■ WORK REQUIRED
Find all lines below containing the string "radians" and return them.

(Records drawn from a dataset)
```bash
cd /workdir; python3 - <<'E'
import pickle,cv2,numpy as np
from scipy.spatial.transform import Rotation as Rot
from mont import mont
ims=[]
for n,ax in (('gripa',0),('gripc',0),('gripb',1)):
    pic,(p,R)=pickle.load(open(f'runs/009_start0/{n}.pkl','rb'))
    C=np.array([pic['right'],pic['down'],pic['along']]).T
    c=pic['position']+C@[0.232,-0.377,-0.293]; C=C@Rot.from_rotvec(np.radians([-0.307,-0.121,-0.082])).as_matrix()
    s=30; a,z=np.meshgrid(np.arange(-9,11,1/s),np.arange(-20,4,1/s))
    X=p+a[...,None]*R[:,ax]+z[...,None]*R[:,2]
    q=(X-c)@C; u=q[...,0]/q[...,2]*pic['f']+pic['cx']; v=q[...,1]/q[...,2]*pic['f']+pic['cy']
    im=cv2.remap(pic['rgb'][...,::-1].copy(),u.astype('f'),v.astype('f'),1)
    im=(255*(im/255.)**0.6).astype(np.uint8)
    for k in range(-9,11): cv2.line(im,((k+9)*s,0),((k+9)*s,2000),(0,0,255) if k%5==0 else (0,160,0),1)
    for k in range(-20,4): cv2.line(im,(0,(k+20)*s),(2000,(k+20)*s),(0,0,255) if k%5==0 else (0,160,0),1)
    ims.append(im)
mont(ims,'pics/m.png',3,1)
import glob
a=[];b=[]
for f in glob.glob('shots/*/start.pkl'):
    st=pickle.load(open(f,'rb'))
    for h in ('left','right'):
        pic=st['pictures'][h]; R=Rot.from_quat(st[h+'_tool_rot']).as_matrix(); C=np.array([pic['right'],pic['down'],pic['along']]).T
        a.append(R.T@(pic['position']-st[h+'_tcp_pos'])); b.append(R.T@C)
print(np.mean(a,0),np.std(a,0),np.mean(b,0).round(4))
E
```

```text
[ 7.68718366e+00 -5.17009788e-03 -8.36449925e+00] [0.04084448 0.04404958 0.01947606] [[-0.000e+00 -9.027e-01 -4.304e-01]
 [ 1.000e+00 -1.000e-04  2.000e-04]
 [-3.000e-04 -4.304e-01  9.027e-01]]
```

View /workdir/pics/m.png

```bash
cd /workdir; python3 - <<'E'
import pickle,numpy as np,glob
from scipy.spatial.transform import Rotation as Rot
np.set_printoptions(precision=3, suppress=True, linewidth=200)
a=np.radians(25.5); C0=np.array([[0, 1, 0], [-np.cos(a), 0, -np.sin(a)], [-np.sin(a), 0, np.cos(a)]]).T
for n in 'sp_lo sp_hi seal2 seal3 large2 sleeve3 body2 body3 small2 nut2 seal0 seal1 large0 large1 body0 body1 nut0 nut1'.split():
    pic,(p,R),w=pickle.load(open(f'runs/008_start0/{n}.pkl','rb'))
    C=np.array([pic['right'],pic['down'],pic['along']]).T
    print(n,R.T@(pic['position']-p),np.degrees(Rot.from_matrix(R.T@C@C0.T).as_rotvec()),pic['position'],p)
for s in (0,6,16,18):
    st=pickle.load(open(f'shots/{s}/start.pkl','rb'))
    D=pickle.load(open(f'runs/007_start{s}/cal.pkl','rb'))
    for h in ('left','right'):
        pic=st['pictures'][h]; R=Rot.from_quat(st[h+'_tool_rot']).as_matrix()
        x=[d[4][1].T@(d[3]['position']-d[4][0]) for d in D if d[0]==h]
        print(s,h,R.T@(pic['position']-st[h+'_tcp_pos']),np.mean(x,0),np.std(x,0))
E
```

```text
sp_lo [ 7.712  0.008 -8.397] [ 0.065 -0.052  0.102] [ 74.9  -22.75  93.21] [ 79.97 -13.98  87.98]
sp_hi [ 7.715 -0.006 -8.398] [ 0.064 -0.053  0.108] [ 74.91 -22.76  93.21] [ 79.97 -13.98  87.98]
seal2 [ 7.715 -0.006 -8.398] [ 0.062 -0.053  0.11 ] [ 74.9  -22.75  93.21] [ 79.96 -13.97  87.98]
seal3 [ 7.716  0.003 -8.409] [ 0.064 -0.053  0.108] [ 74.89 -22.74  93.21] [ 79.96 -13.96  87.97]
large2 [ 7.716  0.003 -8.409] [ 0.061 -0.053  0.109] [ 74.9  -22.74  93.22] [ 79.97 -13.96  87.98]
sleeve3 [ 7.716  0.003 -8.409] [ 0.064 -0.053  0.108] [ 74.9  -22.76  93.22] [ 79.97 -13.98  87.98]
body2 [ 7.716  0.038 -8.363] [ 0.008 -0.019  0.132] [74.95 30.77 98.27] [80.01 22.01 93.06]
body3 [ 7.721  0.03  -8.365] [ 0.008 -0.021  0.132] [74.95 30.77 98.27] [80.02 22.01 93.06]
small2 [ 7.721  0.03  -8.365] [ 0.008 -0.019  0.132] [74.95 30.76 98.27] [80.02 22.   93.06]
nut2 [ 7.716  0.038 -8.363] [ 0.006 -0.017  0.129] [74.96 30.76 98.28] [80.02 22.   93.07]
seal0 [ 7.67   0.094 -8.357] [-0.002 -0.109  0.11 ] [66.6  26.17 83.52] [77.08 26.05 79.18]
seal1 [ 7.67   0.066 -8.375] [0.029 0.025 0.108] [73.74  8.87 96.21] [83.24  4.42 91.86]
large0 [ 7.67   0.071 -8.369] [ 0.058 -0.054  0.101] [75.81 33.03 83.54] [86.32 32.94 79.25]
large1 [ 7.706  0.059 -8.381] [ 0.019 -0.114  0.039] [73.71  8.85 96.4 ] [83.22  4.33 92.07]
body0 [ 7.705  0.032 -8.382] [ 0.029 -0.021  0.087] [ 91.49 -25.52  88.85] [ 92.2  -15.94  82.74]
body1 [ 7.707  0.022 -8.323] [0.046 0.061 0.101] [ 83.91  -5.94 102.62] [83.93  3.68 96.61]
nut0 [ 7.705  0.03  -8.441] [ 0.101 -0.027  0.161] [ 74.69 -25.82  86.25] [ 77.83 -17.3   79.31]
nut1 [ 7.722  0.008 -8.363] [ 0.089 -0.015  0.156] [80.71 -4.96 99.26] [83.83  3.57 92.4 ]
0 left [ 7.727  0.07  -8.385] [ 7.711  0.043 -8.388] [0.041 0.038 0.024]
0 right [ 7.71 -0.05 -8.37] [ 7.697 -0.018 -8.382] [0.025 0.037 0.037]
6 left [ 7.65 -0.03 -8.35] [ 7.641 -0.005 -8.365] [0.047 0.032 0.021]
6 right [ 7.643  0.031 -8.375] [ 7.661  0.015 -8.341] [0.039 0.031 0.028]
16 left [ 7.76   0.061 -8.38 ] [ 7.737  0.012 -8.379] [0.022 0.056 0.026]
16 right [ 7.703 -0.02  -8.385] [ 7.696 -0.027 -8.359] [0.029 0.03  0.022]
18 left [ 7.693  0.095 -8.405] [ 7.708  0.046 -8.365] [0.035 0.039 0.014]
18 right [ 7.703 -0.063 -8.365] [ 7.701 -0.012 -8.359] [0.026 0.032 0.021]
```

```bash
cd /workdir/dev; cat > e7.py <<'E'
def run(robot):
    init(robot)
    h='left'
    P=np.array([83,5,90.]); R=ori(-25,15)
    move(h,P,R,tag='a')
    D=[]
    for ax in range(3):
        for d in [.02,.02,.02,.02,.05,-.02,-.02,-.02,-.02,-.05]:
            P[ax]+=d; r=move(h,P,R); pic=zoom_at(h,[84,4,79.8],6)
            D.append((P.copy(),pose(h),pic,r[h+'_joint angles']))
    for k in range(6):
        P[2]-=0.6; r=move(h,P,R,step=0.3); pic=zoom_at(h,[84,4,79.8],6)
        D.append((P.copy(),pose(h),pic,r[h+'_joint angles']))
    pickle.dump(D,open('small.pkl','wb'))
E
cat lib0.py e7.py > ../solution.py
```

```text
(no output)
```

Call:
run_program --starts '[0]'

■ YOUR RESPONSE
    c=pic['position']+C@[0.232,-0.377,-0.293]; C=C@Rot.from_rotvec(np.radians([-0.307,-0.121,-0.082])).as_matrix()
a=np.radians(25.5); C0=np.array([[0, 1, 0], [-np.cos(a), 0, -np.sin(a)], [-np.sin(a), 0, np.cos(a)]]).T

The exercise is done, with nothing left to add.